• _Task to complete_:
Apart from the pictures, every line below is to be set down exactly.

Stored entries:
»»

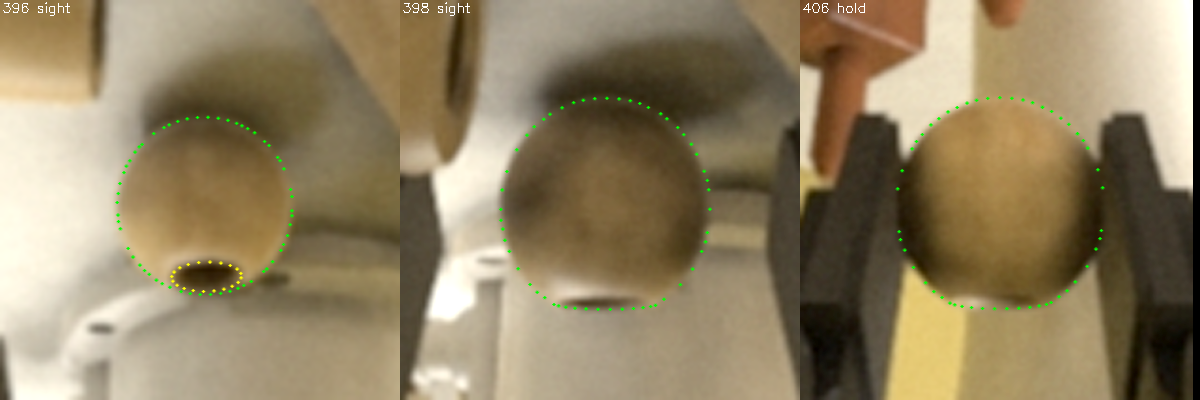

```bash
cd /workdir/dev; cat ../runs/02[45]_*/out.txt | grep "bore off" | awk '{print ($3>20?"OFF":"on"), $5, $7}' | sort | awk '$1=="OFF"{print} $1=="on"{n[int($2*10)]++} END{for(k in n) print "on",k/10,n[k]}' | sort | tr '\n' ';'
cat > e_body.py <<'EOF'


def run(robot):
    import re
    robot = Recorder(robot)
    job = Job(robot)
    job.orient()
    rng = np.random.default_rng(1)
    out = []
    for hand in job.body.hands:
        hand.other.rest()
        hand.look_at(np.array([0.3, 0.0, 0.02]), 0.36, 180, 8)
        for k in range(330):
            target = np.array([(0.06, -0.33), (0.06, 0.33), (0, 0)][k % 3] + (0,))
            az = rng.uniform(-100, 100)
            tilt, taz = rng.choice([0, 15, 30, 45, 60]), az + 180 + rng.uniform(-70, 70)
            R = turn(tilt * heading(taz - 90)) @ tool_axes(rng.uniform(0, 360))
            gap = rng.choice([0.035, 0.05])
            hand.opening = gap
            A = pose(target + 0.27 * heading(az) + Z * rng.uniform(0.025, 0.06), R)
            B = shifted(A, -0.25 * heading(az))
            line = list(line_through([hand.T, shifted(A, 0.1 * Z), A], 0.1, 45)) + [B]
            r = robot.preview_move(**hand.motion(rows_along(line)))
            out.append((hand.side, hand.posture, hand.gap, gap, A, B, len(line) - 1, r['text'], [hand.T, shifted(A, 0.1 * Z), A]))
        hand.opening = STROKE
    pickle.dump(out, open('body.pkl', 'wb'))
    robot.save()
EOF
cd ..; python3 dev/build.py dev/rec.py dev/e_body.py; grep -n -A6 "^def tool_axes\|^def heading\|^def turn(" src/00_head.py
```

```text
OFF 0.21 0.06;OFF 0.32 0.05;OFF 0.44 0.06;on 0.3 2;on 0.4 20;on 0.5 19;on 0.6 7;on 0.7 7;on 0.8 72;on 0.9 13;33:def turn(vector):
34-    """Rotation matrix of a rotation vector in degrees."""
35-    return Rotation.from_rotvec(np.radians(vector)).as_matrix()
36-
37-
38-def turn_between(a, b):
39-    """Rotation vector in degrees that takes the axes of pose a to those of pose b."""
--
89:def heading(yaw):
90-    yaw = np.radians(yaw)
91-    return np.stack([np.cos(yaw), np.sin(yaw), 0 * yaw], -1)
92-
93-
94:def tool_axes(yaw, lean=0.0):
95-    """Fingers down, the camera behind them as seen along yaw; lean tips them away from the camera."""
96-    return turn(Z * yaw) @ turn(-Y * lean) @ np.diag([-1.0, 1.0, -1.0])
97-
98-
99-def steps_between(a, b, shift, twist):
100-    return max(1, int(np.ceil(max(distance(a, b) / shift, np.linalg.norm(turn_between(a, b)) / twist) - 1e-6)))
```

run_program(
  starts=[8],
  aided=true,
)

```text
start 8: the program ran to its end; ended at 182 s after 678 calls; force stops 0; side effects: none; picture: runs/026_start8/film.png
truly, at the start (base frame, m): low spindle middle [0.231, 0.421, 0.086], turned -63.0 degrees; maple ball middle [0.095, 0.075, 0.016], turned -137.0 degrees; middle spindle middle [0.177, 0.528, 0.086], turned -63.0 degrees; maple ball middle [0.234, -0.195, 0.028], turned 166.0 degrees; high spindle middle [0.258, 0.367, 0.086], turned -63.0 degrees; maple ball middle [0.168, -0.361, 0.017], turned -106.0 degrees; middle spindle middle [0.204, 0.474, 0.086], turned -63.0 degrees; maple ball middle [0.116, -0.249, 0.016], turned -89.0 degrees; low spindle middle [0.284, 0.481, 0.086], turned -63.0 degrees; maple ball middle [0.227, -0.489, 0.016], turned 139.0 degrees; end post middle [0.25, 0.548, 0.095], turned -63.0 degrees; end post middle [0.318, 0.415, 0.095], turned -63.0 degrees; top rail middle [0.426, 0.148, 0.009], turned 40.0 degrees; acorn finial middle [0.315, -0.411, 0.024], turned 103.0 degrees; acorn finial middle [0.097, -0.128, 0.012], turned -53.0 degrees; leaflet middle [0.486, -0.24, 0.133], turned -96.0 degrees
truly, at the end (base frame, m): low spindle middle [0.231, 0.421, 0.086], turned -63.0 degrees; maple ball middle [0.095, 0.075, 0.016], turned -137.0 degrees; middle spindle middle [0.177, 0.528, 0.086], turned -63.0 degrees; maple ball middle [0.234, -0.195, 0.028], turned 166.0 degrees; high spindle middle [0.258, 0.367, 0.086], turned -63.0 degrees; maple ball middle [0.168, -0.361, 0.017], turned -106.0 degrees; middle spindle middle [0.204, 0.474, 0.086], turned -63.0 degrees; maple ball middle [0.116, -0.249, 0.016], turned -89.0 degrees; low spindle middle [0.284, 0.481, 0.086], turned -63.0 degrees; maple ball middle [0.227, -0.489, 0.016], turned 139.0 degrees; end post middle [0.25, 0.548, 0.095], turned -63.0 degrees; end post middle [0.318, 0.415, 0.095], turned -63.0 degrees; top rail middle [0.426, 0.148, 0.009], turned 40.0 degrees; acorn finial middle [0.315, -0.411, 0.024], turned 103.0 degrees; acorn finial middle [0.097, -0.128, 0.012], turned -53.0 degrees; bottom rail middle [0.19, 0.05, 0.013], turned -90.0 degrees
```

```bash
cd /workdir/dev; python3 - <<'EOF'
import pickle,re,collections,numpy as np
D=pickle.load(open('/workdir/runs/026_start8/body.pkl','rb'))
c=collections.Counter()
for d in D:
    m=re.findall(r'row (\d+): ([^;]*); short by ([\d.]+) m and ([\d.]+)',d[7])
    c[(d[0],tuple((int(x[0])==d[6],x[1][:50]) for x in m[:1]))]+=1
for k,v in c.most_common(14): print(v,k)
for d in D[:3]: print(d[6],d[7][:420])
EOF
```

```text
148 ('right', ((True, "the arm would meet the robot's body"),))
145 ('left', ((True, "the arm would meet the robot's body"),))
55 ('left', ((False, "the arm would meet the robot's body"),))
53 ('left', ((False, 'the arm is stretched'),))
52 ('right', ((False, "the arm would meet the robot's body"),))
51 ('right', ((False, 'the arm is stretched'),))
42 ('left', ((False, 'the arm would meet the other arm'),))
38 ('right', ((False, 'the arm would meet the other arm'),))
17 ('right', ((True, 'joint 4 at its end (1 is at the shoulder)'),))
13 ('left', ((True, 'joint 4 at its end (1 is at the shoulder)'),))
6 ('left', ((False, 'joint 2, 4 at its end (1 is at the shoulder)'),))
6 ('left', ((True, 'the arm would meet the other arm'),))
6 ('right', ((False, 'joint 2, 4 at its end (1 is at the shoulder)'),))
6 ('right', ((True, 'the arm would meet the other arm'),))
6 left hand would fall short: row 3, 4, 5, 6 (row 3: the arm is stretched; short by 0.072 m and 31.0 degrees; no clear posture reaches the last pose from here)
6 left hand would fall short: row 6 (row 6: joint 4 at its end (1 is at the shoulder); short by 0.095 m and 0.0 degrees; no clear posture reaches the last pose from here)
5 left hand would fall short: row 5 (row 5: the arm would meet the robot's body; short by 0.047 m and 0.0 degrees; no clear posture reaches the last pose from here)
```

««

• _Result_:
```bash
cd /workdir/dev; cat ../runs/02[45]_*/out.txt | grep "bore off" | awk '{print ($3>20?"OFF":"on"), $5, $7}' | sort | awk '$1=="OFF"{print} $1=="on"{n[int($2*10)]++} END{for(k in n) print "on",k/10,n[k]}' | sort | tr '\n' ';'
cat > e_body.py <<'EOF'


def run(robot):
    import re
    robot = Recorder(robot)
    job = Job(robot)
    job.orient()
    rng = np.random.default_rng(1)
    out = []
    for hand in job.body.hands:
        hand.other.rest()
        hand.look_at(np.array([0.3, 0.0, 0.02]), 0.36, 180, 8)
        for k in range(330):
            target = np.array([(0.06, -0.33), (0.06, 0.33), (0, 0)][k % 3] + (0,))
            az = rng.uniform(-100, 100)
            tilt, taz = rng.choice([0, 15, 30, 45, 60]), az + 180 + rng.uniform(-70, 70)
            R = turn(tilt * heading(taz - 90)) @ tool_axes(rng.uniform(0, 360))
            gap = rng.choice([0.035, 0.05])
            hand.opening = gap
            A = pose(target + 0.27 * heading(az) + Z * rng.uniform(0.025, 0.06), R)
            B = shifted(A, -0.25 * heading(az))
            line = list(line_through([hand.T, shifted(A, 0.1 * Z), A], 0.1, 45)) + [B]
            r = robot.preview_move(**hand.motion(rows_along(line)))
            out.append((hand.side, hand.posture, hand.gap, gap, A, B, len(line) - 1, r['text'], [hand.T, shifted(A, 0.1 * Z), A]))
        hand.opening = STROKE
    pickle.dump(out, open('body.pkl', 'wb'))
    robot.save()
EOF
cd ..; python3 dev/build.py dev/rec.py dev/e_body.py; grep -n -A6 "^def tool_axes\|^def heading\|^def turn(" src/00_head.py
```

```text
OFF 0.21 0.06;OFF 0.32 0.05;OFF 0.44 0.06;on 0.3 2;on 0.4 20;on 0.5 19;on 0.6 7;on 0.7 7;on 0.8 72;on 0.9 13;33:def turn(vector):
34-    """Rotation matrix of a rotation vector in degrees."""
35-    return Rotation.from_rotvec(np.radians(vector)).as_matrix()
36-
37-
38-def turn_between(a, b):
39-    """Rotation vector in degrees that takes the axes of pose a to those of pose b."""
--
89:def heading(yaw):
90-    yaw = np.radians(yaw)
91-    return np.stack([np.cos(yaw), np.sin(yaw), 0 * yaw], -1)
92-
93-
94:def tool_axes(yaw, lean=0.0):
95-    """Fingers down, the camera behind them as seen along yaw; lean tips them away from the camera."""
96-    return turn(Z * yaw) @ turn(-Y * lean) @ np.diag([-1.0, 1.0, -1.0])
97-
98-
99-def steps_between(a, b, shift, twist):
100-    return max(1, int(np.ceil(max(distance(a, b) / shift, np.linalg.norm(turn_between(a, b)) / twist) - 1e-6)))
```

run_program(
  starts=[8],
  aided=true,
)

```text
start 8: the program ran to its end; ended at 182 s after 678 calls; force stops 0; side effects: none; picture: runs/026_start8/film.png
truly, at the start (base frame, m): low spindle middle [0.231, 0.421, 0.086], turned -63.0 degrees; maple ball middle [0.095, 0.075, 0.016], turned -137.0 degrees; middle spindle middle [0.177, 0.528, 0.086], turned -63.0 degrees; maple ball middle [0.234, -0.195, 0.028], turned 166.0 degrees; high spindle middle [0.258, 0.367, 0.086], turned -63.0 degrees; maple ball middle [0.168, -0.361, 0.017], turned -106.0 degrees; middle spindle middle [0.204, 0.474, 0.086], turned -63.0 degrees; maple ball middle [0.116, -0.249, 0.016], turned -89.0 degrees; low spindle middle [0.284, 0.481, 0.086], turned -63.0 degrees; maple ball middle [0.227, -0.489, 0.016], turned 139.0 degrees; end post middle [0.25, 0.548, 0.095], turned -63.0 degrees; end post middle [0.318, 0.415, 0.095], turned -63.0 degrees; top rail middle [0.426, 0.148, 0.009], turned 40.0 degrees; acorn finial middle [0.315, -0.411, 0.024], turned 103.0 degrees; acorn finial middle [0.097, -0.128, 0.012], turned -53.0 degrees; leaflet middle [0.486, -0.24, 0.133], turned -96.0 degrees
truly, at the end (base frame, m): low spindle middle [0.231, 0.421, 0.086], turned -63.0 degrees; maple ball middle [0.095, 0.075, 0.016], turned -137.0 degrees; middle spindle middle [0.177, 0.528, 0.086], turned -63.0 degrees; maple ball middle [0.234, -0.195, 0.028], turned 166.0 degrees; high spindle middle [0.258, 0.367, 0.086], turned -63.0 degrees; maple ball middle [0.168, -0.361, 0.017], turned -106.0 degrees; middle spindle middle [0.204, 0.474, 0.086], turned -63.0 degrees; maple ball middle [0.116, -0.249, 0.016], turned -89.0 degrees; low spindle middle [0.284, 0.481, 0.086], turned -63.0 degrees; maple ball middle [0.227, -0.489, 0.016], turned 139.0 degrees; end post middle [0.25, 0.548, 0.095], turned -63.0 degrees; end post middle [0.318, 0.415, 0.095], turned -63.0 degrees; top rail middle [0.426, 0.148, 0.009], turned 40.0 degrees; acorn finial middle [0.315, -0.411, 0.024], turned 103.0 degrees; acorn finial middle [0.097, -0.128, 0.012], turned -53.0 degrees; bottom rail middle [0.19, 0.05, 0.013], turned -90.0 degrees
```

```bash
cd /workdir/dev; python3 - <<'EOF'
import pickle,re,collections,numpy as np
D=pickle.load(open('/workdir/runs/026_start8/body.pkl','rb'))
c=collections.Counter()
for d in D:
    m=re.findall(r'row (\d+): ([^;]*); short by ([\d.]+) m and ([\d.]+)',d[7])
    c[(d[0],tuple((int(x[0])==d[6],x[1][:50]) for x in m[:1]))]+=1
for k,v in c.most_common(14): print(v,k)
for d in D[:3]: print(d[6],d[7][:420])
EOF
```

```text
148 ('right', ((True, "the arm would meet the robot's body"),))
145 ('left', ((True, "the arm would meet the robot's body"),))
55 ('left', ((False, "the arm would meet the robot's body"),))
53 ('left', ((False, 'the arm is stretched'),))
52 ('right', ((False, "the arm would meet the robot's body"),))
51 ('right', ((False, 'the arm is stretched'),))
42 ('left', ((False, 'the arm would meet the other arm'),))
38 ('right', ((False, 'the arm would meet the other arm'),))
17 ('right', ((True, 'joint 4 at its end (1 is at the shoulder)'),))
13 ('left', ((True, 'joint 4 at its end (1 is at the shoulder)'),))
6 ('left', ((False, 'joint 2, 4 at its end (1 is at the shoulder)'),))
6 ('left', ((True, 'the arm would meet the other arm'),))
6 ('right', ((False, 'joint 2, 4 at its end (1 is at the shoulder)'),))
6 ('right', ((True, 'the arm would meet the other arm'),))
6 left hand would fall short: row 3, 4, 5, 6 (row 3: the arm is stretched; short by 0.072 m and 31.0 degrees; no clear posture reaches the last pose from here)
6 left hand would fall short: row 6 (row 6: joint 4 at its end (1 is at the shoulder); short by 0.095 m and 0.0 degrees; no clear posture reaches the last pose from here)
5 left hand would fall short: row 5 (row 5: the arm would meet the robot's body; short by 0.047 m and 0.0 degrees; no clear posture reaches the last pose from here)
```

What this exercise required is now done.